PauliOperators

Simple package providing bitstring representations of tensor products of Pauli operators for efficient manipulations. In this representation, the Pauli string operator is represented as two binary strings, one for x and one for z.

The format used for an arbitrary Pauli is as follows:

$$ \begin{align} P_n =& i^\theta Z^{z_1} X^{x_1} ⊗ Z^{z_2} X^{x_2} ⊗ ⋯ ⊗ Z^{z_N} X^{x_N} \ =& i^\theta \bigotimes_j Z^{z_j} X^{x_j} \end{align} $$ where the $z$ and $x$ strings are encoded as the bitwise representation of an integer. Currently, we use Int128 integers so that have access to relatively large pauli strings, i.e., up to 128 qubits. Using only $X$ and $Z$ operators gives access to $Y$ (or rather $iY$) by simply setting both $x_i$ and $z_i$ to 1.

Types

This package provides the following types:

• FixedPhasePauli, which contains only the base operator string. Here, N is the number of qubits (currently maxed at 128).
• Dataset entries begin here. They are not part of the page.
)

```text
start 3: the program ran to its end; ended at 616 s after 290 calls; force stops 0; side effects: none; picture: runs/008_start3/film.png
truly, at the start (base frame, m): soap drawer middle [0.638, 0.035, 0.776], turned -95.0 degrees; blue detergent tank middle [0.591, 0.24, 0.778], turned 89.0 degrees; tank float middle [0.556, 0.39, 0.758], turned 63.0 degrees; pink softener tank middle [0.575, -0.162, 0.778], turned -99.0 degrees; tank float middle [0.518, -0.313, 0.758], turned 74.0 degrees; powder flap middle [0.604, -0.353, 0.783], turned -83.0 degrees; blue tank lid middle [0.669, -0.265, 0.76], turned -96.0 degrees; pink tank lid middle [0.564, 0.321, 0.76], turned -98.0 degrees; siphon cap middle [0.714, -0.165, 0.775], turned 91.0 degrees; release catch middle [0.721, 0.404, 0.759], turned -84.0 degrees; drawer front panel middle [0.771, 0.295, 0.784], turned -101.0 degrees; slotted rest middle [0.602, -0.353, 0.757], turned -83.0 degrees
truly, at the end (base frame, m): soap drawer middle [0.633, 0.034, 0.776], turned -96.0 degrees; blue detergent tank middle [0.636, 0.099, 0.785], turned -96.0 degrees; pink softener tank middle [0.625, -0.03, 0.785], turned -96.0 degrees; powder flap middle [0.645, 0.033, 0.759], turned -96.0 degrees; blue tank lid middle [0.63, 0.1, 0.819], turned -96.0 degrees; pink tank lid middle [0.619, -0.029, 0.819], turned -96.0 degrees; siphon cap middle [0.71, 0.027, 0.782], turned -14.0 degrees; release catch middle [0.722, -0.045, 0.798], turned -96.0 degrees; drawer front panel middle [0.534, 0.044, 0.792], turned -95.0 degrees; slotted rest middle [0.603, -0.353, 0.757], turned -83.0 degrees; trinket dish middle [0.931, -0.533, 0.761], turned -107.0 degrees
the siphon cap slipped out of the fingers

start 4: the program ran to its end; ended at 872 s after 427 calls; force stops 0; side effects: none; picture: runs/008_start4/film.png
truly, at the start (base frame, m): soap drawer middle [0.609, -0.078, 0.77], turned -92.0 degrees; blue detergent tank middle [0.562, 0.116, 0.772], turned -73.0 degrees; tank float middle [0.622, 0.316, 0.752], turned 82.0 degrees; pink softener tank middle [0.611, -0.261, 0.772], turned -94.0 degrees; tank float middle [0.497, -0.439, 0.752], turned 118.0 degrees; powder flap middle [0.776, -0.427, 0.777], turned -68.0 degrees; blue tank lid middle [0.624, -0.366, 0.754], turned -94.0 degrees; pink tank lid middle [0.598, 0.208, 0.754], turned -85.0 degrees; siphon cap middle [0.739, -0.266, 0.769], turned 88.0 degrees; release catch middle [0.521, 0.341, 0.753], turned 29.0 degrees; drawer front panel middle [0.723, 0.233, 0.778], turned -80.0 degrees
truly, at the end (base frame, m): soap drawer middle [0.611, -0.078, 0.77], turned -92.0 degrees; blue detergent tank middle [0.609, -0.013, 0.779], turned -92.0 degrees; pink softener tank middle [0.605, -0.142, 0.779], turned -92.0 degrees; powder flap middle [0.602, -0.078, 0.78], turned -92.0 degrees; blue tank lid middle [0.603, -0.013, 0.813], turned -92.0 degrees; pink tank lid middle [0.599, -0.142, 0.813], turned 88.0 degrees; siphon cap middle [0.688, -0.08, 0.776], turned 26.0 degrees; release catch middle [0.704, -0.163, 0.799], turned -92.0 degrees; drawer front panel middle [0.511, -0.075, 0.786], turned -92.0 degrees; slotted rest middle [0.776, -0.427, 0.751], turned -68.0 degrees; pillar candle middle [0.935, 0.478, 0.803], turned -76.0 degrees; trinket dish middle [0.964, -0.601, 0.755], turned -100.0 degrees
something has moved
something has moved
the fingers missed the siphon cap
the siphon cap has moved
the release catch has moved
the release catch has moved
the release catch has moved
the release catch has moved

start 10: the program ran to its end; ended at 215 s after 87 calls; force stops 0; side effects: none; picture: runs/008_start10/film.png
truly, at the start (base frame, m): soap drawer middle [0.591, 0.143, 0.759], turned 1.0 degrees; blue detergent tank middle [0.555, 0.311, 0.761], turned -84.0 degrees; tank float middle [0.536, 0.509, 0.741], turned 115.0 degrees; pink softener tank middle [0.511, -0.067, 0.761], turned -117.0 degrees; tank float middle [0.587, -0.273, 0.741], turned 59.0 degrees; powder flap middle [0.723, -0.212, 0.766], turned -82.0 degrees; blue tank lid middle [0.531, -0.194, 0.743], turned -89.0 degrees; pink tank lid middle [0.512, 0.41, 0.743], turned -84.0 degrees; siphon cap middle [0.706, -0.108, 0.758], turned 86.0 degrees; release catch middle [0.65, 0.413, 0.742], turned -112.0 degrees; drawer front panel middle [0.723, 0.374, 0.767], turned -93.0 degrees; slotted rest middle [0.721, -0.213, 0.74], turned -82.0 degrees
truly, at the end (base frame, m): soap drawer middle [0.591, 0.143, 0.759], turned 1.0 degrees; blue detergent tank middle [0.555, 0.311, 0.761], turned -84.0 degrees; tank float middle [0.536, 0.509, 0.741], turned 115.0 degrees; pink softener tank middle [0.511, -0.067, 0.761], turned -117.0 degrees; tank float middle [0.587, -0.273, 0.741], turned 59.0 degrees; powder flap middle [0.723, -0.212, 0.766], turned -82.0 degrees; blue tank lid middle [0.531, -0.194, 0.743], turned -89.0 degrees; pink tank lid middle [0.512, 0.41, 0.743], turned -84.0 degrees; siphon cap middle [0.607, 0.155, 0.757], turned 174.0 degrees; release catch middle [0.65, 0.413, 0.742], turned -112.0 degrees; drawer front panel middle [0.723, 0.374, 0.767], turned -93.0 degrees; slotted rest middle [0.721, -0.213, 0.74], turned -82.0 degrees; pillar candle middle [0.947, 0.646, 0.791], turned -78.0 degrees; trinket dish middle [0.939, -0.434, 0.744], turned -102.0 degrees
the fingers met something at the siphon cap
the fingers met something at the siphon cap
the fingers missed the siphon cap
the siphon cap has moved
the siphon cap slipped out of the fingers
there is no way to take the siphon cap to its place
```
struct FixedPhasePauli{N} <: AbstractPauli{N}
    z::Int128
    x::Int128
end

• Pauli, which includes both the base operator string, as well as a phase, $\theta$. This allows us to multiply and such, while keep track of the phases.

struct Pauli{N} <: AbstractPauli{N}
    θ::UInt8
    pauli::FixedPhasePauli{N}
end

• ScaledPauli. This allows us to describe a Pauli scaled by an arbitrary Float. We may want to parameterize the type here in the future.

struct ScaledPauli{N} <: AbstractPauli{N}
    coeff::ComplexF64
    pauli::FixedPhasePauli{N}
end

• PauliSum which provides a way to define a sum of ScaledPauli's. While there are multiple ways one might choose to do this, here, we use a dictionary, where the FixedPhasePauli is the key, and the value is the coefficient.

struct PauliSum{N}  
    ops::Dict{FixedPhasePauli{N},ComplexF64}
end

• ScaledPauliVector is simply an alias to a vector of ScaledPauli's. This also represents a sum of ScaledPauli's.

ScaledPauliVector{N} = Vector{ScaledPauli{N}}

• KetBitString is a simple bitstring representation of a computational basis state. This is provided to give access to computing things like expectation values and just general wavefunctions. p

"""
An occupation number vector, up to 128 qubits
"""
struct KetBitString{N} 
    v::Int128
end

Functions

The following functions are overloaded to allow the objects to interact intuitively:

• *, ⊗, ⊕, +

Addition needs a bit more specification, since, unlike *, a sum of Pauli's is not a Pauli. As such, we simply choose to return a PauliSum type when adding two AbstractPauli's.